Verdict: An Intriguing Tale That Keeps You Hooked.
A psychedelic display of the title sequence in the beginning with haunting music at the background leaves you expecting more out of this low budget psychological thriller starring critically acclaimed actor Parvin Dabas in the lead. But soon, you are left stunned when the initial scene almost gives a hint of what you are going to watch for the next one and a half hours. Not just that but you also find the camera work shaky in the next couple of scenes. But wait? Stop your thoughts running a marathon because there remains a lot to be seen. Just when you start missing the thriller element, the movie gives you hopes once again.

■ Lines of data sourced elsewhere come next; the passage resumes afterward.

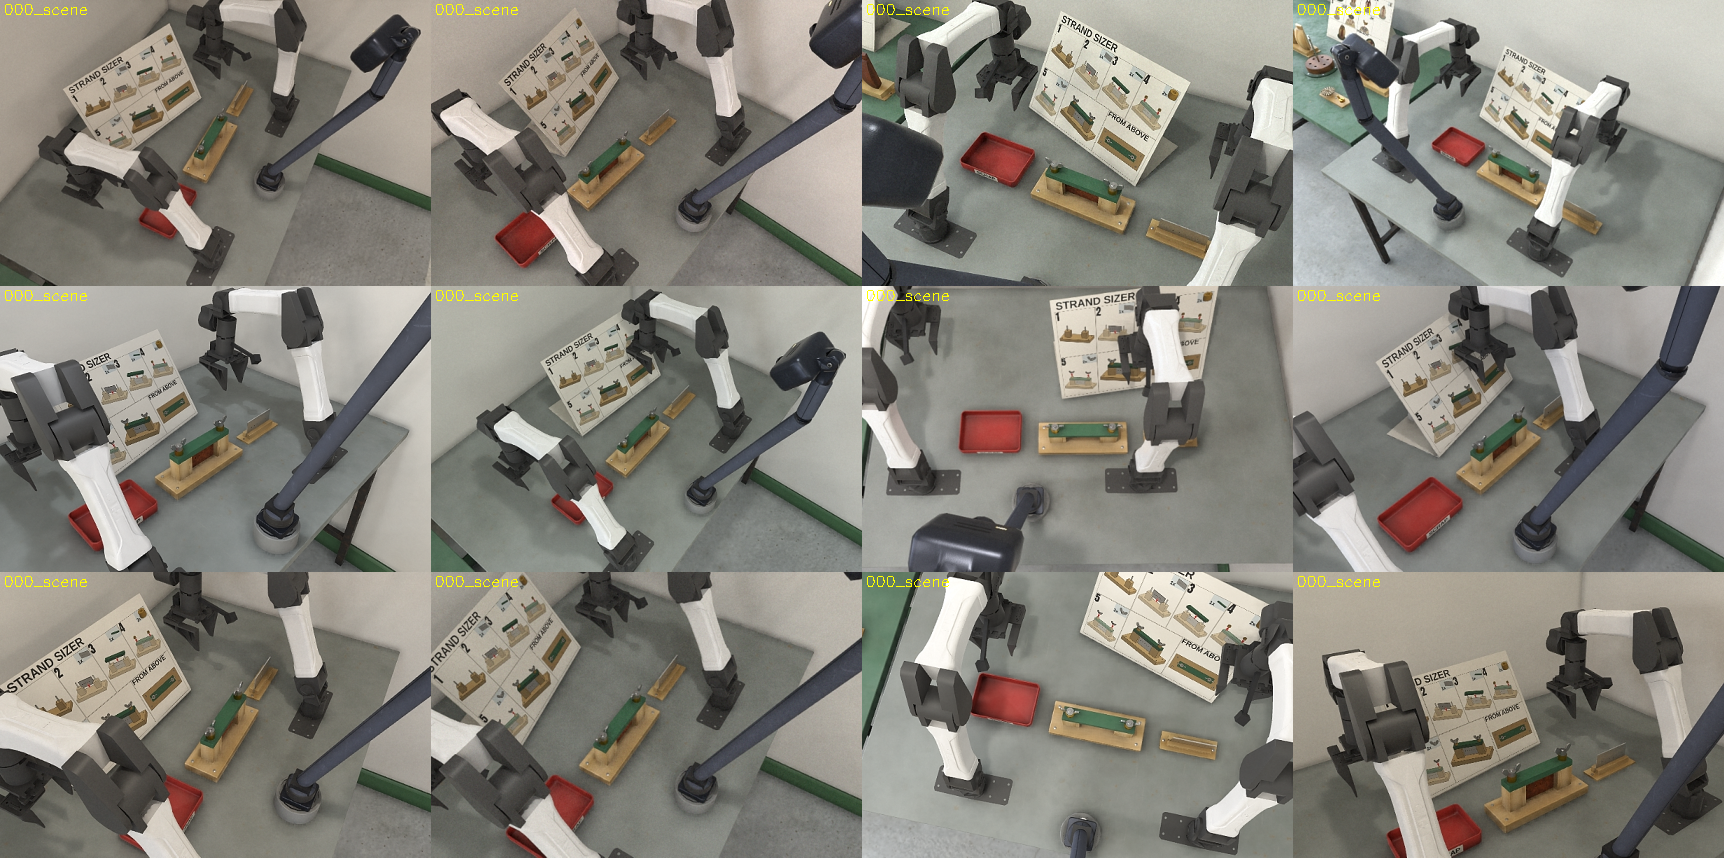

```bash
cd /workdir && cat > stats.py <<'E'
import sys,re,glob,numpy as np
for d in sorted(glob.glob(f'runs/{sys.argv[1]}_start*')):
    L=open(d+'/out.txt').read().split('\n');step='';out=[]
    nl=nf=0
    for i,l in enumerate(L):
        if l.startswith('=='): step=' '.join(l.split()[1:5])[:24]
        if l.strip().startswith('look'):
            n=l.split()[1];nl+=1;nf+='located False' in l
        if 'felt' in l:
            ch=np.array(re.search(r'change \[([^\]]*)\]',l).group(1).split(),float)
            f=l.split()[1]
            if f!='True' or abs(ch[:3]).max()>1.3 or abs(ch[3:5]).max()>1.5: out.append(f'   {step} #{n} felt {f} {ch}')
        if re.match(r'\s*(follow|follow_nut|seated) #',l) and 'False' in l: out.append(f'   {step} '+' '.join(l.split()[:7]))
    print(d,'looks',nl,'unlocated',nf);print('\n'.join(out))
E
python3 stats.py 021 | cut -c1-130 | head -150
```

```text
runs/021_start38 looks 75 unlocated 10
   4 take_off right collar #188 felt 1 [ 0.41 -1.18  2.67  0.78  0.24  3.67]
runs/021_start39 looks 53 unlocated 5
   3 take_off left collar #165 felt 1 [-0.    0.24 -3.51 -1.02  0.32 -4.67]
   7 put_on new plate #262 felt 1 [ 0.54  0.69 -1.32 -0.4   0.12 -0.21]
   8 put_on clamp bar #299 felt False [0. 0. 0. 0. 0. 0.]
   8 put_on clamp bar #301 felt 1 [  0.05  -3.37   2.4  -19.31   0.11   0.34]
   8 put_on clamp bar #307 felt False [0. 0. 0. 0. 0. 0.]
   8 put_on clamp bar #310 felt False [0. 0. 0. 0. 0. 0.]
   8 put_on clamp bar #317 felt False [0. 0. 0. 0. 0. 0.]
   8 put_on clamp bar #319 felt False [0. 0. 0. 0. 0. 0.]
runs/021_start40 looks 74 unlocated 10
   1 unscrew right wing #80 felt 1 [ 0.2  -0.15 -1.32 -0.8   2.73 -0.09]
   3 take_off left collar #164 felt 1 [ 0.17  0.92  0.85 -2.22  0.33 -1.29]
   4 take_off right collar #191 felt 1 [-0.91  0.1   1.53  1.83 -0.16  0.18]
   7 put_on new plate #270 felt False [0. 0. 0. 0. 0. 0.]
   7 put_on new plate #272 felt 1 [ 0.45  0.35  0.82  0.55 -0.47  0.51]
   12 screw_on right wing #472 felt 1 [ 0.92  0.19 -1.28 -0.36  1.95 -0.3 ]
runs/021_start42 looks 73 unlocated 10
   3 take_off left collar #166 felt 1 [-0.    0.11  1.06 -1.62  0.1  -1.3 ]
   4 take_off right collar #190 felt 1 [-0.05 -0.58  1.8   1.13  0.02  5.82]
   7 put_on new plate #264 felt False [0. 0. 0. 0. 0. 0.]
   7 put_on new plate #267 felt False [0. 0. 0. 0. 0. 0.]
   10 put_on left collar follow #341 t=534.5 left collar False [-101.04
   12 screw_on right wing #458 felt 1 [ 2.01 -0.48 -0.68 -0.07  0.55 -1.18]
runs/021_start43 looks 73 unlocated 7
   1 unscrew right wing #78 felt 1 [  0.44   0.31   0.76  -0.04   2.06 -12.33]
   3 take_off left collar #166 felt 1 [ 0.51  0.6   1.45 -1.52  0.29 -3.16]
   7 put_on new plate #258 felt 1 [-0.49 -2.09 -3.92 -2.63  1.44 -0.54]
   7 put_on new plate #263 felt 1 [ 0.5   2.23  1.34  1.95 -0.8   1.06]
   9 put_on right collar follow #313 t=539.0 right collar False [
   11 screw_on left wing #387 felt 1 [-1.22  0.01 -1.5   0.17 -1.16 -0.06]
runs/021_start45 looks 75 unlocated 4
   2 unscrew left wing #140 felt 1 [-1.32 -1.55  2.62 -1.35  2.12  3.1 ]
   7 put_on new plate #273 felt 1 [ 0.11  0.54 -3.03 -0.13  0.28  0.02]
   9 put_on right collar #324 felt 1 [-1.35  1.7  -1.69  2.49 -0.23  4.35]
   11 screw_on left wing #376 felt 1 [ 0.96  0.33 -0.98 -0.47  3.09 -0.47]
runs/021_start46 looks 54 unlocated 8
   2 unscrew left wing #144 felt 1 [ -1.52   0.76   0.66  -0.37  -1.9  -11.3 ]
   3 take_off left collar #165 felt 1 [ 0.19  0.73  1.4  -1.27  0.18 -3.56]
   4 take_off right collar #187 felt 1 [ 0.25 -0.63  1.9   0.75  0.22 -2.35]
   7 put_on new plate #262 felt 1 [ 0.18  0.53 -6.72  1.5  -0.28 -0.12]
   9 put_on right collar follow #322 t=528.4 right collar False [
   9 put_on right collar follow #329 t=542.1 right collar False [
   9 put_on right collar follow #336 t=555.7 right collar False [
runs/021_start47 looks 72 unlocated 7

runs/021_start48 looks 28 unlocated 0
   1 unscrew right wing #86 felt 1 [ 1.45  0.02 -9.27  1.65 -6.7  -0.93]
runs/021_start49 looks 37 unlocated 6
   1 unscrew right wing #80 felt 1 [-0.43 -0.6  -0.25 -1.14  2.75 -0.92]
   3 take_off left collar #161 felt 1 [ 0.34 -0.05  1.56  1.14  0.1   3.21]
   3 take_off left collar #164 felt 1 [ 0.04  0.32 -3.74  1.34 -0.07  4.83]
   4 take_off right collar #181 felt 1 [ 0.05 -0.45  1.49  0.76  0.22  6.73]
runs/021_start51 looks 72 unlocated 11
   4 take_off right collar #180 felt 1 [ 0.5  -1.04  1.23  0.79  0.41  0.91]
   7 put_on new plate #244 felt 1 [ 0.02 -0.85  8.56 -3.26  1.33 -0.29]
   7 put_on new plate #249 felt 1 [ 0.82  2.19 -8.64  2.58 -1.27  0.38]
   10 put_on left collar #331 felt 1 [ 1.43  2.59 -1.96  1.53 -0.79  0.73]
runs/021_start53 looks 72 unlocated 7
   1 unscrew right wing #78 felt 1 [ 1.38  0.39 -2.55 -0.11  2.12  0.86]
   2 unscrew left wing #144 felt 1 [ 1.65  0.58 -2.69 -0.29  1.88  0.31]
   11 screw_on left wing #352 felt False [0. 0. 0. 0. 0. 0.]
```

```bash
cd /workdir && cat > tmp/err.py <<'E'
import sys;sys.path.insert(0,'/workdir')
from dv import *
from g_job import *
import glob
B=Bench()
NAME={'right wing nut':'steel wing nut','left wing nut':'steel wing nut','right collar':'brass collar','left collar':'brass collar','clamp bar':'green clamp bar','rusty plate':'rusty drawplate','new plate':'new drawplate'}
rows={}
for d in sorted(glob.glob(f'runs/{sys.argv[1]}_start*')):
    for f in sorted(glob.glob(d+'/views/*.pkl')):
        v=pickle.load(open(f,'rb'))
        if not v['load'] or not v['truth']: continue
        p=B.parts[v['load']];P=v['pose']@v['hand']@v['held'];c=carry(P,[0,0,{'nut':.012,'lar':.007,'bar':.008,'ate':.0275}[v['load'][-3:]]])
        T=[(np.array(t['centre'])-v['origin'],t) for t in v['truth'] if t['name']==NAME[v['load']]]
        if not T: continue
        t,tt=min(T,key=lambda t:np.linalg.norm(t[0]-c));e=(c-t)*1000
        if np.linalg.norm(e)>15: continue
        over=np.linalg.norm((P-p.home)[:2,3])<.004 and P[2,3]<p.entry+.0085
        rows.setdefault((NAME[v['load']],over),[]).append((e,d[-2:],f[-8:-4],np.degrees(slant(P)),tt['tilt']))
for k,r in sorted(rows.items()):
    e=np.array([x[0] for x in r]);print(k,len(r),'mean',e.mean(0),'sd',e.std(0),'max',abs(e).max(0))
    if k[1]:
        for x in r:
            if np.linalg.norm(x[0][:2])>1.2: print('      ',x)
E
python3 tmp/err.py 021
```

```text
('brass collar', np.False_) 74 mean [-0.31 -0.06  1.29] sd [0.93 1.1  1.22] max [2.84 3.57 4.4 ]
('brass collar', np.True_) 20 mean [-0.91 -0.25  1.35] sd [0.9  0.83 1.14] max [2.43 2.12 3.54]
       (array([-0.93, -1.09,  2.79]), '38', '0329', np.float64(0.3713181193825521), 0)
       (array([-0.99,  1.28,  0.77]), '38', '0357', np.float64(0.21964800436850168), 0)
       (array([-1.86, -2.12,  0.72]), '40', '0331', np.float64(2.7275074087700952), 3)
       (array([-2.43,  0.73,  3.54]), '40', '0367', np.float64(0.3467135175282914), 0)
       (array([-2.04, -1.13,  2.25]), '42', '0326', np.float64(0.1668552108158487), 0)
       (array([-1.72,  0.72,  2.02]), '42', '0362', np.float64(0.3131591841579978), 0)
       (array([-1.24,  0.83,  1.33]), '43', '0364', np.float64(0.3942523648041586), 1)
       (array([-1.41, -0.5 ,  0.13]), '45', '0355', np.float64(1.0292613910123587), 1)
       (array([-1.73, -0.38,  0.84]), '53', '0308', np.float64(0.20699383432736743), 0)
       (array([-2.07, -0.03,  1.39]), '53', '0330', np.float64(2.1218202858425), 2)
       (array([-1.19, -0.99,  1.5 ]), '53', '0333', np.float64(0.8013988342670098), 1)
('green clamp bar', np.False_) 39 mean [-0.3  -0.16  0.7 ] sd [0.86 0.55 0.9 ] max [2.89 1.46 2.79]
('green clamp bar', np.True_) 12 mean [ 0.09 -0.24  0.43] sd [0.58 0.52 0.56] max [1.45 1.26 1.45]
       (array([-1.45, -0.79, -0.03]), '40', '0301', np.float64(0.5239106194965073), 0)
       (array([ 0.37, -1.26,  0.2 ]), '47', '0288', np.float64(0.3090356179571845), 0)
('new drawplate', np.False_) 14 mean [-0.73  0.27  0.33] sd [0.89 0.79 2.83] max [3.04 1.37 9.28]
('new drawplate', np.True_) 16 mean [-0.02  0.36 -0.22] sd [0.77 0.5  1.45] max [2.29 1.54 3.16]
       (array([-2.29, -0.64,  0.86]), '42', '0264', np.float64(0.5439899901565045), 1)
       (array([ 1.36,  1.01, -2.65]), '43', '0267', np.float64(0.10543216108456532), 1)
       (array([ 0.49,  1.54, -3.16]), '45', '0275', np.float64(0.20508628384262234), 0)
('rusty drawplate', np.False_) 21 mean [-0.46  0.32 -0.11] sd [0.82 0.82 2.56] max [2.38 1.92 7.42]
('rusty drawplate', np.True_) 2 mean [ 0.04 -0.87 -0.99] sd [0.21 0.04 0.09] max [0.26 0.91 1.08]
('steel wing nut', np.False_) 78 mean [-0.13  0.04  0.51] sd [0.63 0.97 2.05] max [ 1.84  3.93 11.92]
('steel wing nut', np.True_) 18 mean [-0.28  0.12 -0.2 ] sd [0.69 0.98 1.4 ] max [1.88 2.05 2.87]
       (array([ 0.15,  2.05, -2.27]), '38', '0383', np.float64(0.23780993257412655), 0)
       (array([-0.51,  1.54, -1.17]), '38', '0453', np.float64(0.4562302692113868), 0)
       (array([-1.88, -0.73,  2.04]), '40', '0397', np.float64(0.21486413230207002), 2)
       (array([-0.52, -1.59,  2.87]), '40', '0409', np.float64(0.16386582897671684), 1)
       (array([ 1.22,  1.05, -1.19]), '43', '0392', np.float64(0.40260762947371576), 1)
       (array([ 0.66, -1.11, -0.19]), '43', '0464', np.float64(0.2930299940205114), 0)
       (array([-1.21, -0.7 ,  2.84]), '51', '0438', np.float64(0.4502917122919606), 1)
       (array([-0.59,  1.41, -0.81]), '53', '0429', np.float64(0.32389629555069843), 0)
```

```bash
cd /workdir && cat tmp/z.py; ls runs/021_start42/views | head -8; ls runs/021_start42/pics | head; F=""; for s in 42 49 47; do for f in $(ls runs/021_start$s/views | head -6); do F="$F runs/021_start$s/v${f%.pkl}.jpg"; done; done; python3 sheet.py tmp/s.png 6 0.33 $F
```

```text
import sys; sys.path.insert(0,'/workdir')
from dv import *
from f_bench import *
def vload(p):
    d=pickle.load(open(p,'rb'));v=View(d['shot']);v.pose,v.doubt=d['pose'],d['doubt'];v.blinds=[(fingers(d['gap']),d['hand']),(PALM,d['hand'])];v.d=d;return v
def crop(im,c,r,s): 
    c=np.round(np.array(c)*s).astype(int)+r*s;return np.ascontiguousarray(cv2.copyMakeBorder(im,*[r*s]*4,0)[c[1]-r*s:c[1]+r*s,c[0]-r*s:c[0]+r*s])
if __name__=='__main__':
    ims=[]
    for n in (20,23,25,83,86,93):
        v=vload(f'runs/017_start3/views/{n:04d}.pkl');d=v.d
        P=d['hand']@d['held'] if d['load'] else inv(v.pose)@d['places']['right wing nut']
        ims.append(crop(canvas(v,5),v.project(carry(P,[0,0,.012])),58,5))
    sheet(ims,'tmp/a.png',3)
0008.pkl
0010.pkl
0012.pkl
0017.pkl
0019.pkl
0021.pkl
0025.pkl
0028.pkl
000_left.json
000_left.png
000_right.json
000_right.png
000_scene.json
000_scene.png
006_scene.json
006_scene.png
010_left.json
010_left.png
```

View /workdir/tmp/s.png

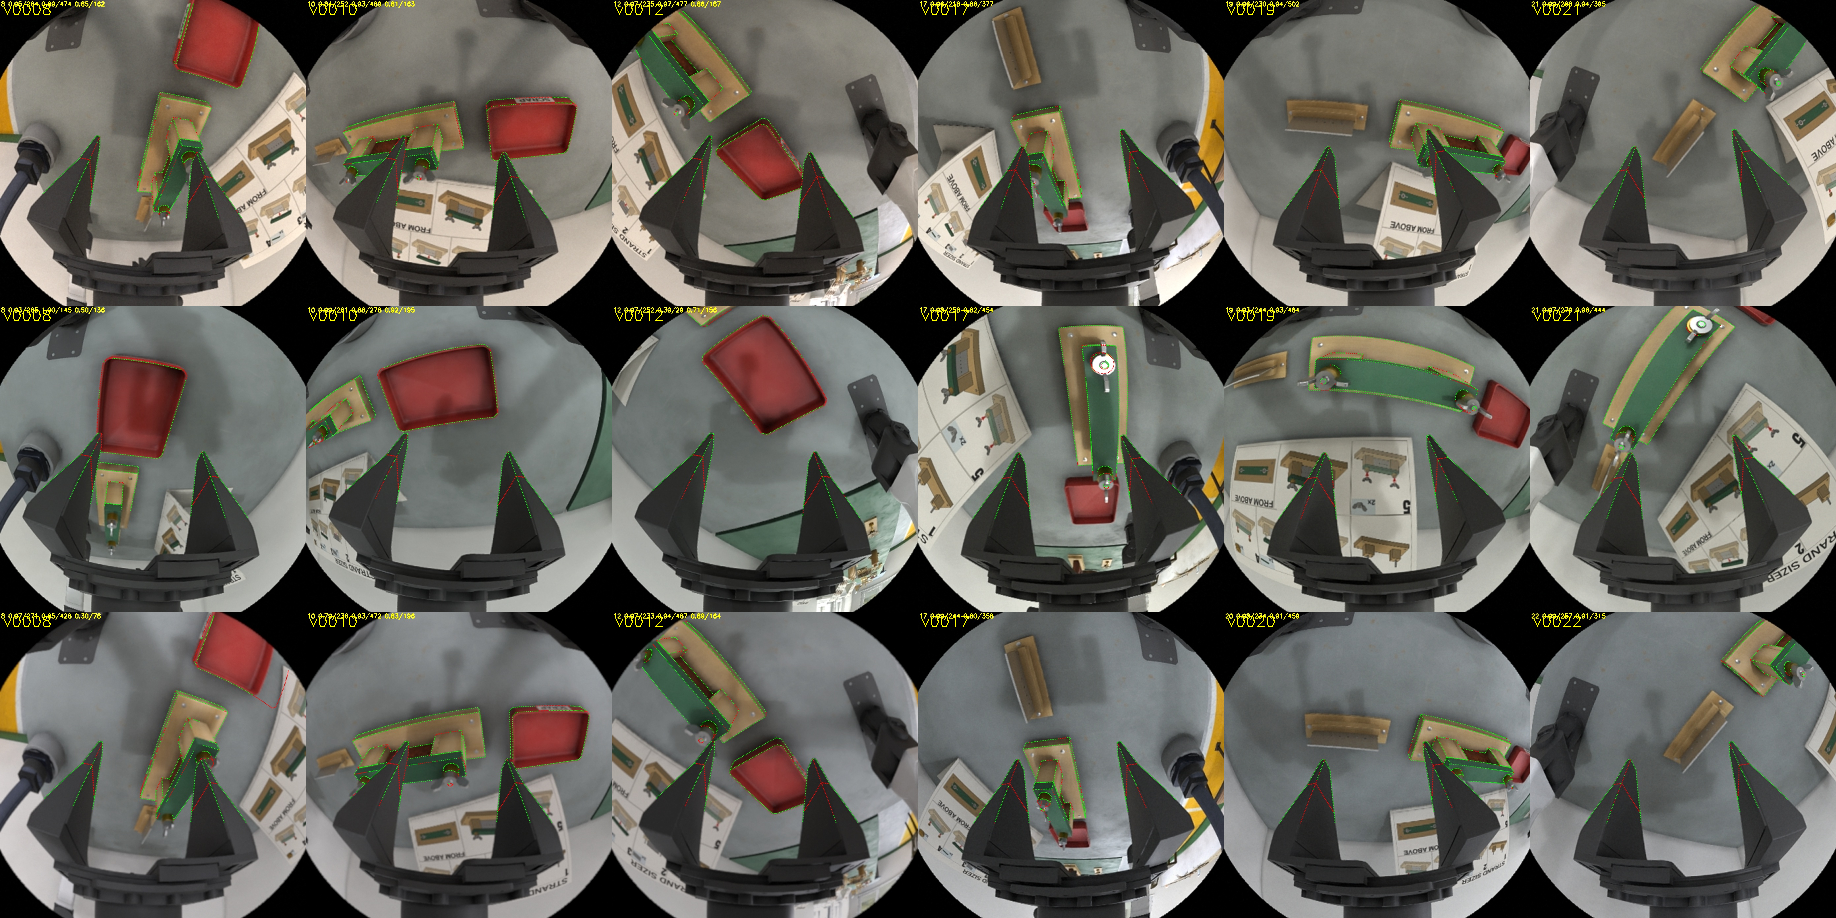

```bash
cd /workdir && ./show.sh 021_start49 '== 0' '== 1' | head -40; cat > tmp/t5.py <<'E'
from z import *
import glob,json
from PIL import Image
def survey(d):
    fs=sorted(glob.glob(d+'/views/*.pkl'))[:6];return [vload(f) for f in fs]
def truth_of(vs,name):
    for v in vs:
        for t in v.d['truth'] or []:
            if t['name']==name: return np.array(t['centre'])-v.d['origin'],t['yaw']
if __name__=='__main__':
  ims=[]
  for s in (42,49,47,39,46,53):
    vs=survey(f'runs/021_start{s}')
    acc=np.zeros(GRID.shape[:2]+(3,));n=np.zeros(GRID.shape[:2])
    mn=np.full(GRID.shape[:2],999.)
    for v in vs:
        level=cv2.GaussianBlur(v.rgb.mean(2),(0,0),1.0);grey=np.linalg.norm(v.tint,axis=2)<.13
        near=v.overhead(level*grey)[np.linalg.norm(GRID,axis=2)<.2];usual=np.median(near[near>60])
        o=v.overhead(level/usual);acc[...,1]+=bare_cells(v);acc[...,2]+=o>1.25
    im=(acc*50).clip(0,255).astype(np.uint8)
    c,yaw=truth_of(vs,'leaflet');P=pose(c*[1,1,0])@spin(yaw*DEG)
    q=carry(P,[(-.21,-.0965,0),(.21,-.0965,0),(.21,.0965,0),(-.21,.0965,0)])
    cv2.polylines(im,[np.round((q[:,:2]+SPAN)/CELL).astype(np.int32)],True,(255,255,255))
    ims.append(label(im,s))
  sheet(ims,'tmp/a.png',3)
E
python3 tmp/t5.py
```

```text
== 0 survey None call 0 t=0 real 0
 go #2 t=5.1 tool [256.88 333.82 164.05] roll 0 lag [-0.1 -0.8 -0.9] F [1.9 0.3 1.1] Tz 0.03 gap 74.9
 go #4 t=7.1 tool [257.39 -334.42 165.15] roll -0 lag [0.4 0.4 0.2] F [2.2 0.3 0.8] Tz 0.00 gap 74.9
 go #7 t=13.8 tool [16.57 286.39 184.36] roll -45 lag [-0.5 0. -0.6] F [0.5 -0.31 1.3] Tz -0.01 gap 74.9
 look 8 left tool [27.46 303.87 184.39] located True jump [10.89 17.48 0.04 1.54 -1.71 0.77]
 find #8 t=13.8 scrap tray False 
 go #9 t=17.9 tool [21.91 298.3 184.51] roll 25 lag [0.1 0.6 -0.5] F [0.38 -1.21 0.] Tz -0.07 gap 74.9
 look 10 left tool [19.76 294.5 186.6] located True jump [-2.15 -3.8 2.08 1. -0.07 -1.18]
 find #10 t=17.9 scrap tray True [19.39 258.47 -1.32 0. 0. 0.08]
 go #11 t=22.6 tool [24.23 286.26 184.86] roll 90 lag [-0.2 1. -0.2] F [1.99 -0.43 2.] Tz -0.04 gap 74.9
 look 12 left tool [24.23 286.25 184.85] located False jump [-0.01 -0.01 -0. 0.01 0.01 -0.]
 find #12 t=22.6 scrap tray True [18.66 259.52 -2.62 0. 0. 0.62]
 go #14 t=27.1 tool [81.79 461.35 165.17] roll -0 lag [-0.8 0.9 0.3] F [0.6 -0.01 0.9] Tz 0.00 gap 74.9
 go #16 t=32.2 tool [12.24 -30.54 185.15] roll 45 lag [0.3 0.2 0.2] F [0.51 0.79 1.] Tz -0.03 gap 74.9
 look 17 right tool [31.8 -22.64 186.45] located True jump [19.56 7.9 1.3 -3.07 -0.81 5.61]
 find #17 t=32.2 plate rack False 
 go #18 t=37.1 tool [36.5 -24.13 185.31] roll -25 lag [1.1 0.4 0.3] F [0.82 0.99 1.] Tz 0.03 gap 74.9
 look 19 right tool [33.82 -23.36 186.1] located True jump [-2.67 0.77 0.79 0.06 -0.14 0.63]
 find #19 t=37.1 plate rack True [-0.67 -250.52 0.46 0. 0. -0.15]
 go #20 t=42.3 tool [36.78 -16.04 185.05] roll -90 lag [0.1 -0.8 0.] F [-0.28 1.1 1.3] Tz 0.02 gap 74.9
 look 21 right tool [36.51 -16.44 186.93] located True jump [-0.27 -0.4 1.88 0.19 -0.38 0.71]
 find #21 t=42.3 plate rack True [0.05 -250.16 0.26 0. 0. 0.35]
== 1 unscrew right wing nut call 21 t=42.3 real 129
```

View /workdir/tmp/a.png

This is the exact description of my initial thoughts post the film began. Directed, written and produced by debutante Vijit Sharma, Mirror Game will give you a strong nostalgia if you have already watched David Fincher’s psychological thriller Gone Girl. The film’s title is inspired by the mirror game; a reference borrowed from V. Spolin’s seminal book Improvisation for the Theater where a pair of actors mirror each other. In the context of the film, the mirror game refers to the deeper issues of mental health and disturbance that trap a person psychologically.
The first scene cuts to the 9th day where we see the protagonist committing suicide. Keeping this suspense aside, the director then takes us to day 1; where it all began. Professor Jay Verma (Parvin Dabas), a patient suffering from a mental disorder, meets an enthusiastic student Ronnie (Dhruv Bali) who wants Jay to mentor him for his thesis based on the Professor’s research paper de-linking genetics from psychiatry. The professor agrees to help Ronnie but makes a dangerous deal asking the student to kill his wife, who he thinks is having an affair. Everything goes as planned until things go haywire on the D-day. Jay’s wife goes missing and a police investigation led by Sara Shenoy (Sneha Ramachander) leads to a stage where Jay Verma’s sanity gets questioned. What follows is a ravelling puzzle that makes the guessing game more and more fun for the viewer. Does Ronnie really exist or is he a creation of Jay’s own mind?
Acting wise, Parvin Dabas and Sneha Ramachander nail it while Dhruv Bali in his awkward posture throughout the film fails to impress in the second half of the film. Omi Vaidya’s potential remains untapped whereas Pooja Batra in her brief screen time miserably fails to make a comeback. The film boasts of some really aesthetic long shots while also treating us with good background score in certain parts. The film is extremely slow paced and that remains the fundamental flaw alongside the predictability of the story. Overall, the film makes for a decent one time watch if you are someone who gets excited by thrillers and mind games. Though a thriller, there are no scenes that would evoke emotions of impatience or sudden rolling of your eyes in shock. A watertight screenplay would have made the film much better.
Why You Should Watch This Movie:
If you have a penchant for thrillers and love the guessing game until a film’s climax, Mirror Game will definitely leave you delighted. Also, those who need a break from the usual melodrama and typicality of Bollywood, can go for this content-driven film.